After one year of thinking, design, manufacturing and assembly, Animabot is almost ready to be properly programmed.
Not much to say for this post, except that I’m relieved I could do all within this year and that it worked out almost as planned 😀
Now, it is time to verify that all works, then I will continue to write the missing drivers and subroutines before working on the gaits, behavior and so on…
Stay tuned 😉
The assembly is finally coming to an end with the Top Cover. This part holds the Raspberry Pi and the Head of Anima. This was most certainly the most difficult to assemble and to fit all the components inside in a nice way.
The cables beneath the RasPi looks a bit messy for now because before fixing them definitely, I want to make sure the motherboard and the Pi are properly communicating. This method of soldering all directly on the Pi seemed to me the most practical one, I only have one cable to connect to the motherboard, the rest is connected just beneath the Pi.
I could have done a custom PCB to Plug the Pi into but it would have been too high for the Hood… But thinking about it now, I also could have used a PCB as base for the elevator instead and inverting the 40 header pin. If I have issue later with the hood mechanism, maybe I will think about it seriously.
The mechanism was not easy to integrate and to make it work nicely but after many tweaks (and a lot of patience) it is finally working.
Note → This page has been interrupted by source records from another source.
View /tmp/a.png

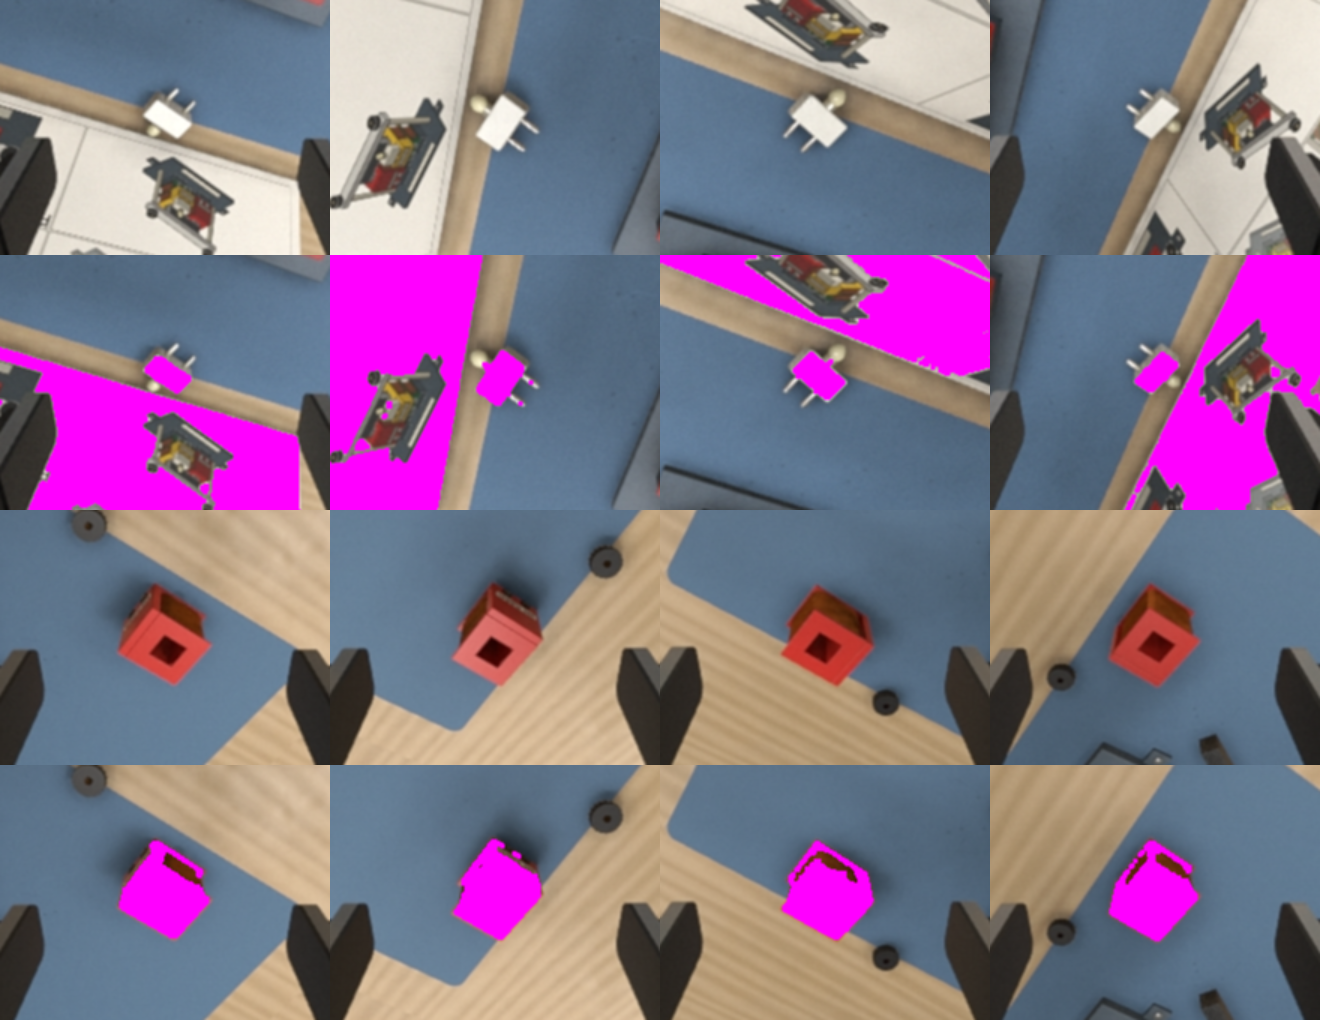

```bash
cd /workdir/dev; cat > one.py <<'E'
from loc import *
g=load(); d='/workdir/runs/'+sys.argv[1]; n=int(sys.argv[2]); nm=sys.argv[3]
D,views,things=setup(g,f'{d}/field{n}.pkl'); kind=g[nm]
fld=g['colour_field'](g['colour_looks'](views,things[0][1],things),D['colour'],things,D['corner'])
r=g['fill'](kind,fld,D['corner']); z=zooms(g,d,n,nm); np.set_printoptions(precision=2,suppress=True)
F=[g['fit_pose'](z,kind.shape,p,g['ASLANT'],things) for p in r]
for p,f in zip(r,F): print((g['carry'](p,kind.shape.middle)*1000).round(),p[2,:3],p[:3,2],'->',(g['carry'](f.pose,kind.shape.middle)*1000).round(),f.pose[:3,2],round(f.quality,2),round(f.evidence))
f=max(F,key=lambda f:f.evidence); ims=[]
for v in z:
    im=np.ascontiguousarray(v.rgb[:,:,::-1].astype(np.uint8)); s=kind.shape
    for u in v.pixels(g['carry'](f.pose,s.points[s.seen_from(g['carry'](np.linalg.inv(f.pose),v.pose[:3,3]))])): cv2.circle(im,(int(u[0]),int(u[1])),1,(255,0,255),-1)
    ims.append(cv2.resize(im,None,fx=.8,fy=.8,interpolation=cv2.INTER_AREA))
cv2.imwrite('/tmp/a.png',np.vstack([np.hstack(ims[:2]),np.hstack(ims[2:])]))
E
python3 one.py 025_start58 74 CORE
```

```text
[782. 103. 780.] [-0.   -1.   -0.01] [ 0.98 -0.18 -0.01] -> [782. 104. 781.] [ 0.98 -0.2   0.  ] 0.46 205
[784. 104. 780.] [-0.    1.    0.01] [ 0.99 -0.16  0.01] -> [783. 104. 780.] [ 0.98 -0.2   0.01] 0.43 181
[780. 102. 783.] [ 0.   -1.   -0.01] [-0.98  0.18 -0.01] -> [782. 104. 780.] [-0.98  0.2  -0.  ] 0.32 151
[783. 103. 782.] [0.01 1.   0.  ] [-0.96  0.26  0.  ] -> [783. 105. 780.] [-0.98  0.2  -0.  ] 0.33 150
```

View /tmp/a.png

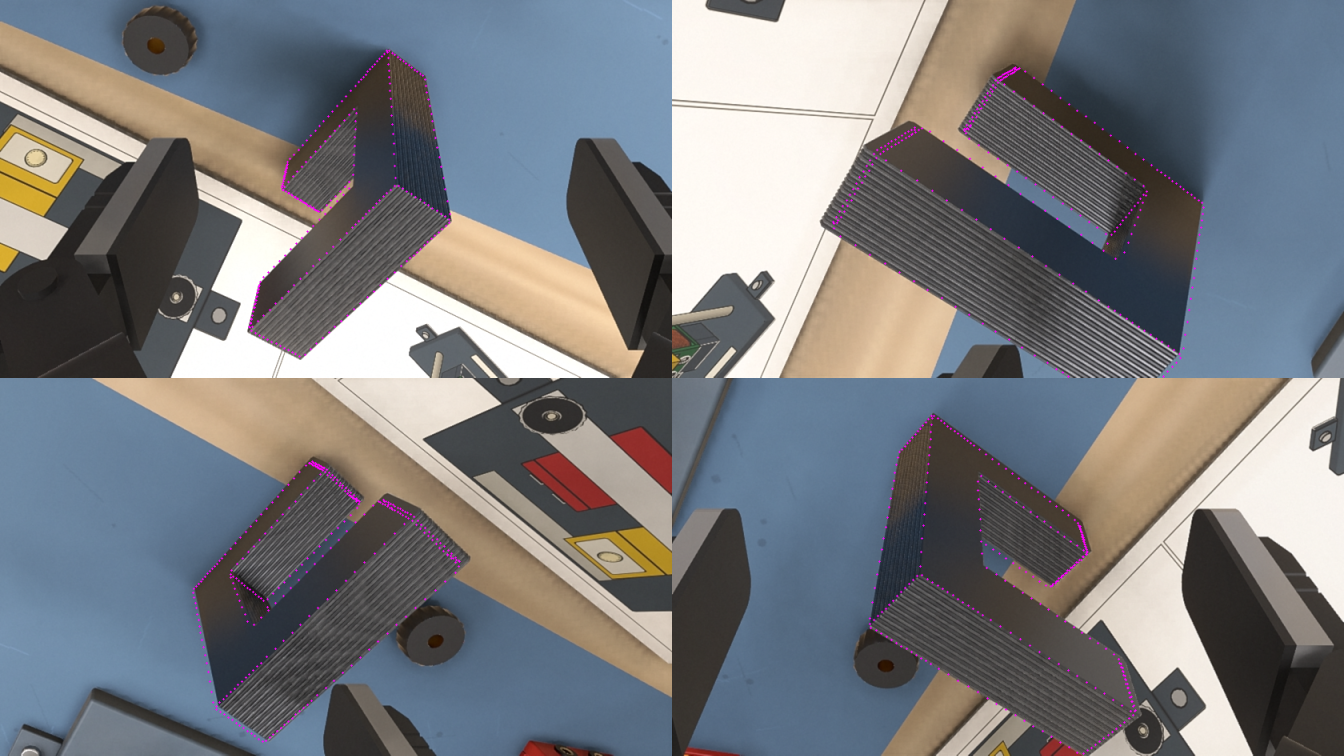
It is not as beautiful as I hoped for but it will be hidden and as long as it works, I’m happy with it. So basically, the hood mechanism consist of a small servo pushing or pulling a lever making the platform going up and down.
The bottom looks quite messy with all the cables but unfortunately, there is not much I can do because at some point, cables need to be connected to the motherboard. However, this architecture allows me to install and remove the Top Cover from the body without too much trouble (for maintenance or bug fix). Having the hood held with magnets is also very convenient to access the Raspberry Pi and plug the HDMI or USB cable.
Now it is time for the head assembly, as always, this is kind of a headache because of all the tiny parts and dimensions… I started by mounting the eyes (OLED PCB) with the 5Mpx camera (between the eyes). The PCB is screwed in place. Then I continued with the gesture sensor with is directly glued, I couldn’t used screws due to the thin thickness of the head and the lack of space !
Eyes and Gesture sensor
Head inner side
Then, followed the servos of the ears, this step was pretty straightforward. Place the motors and screw them 😉 As you can see, there is not so much space for adjustment…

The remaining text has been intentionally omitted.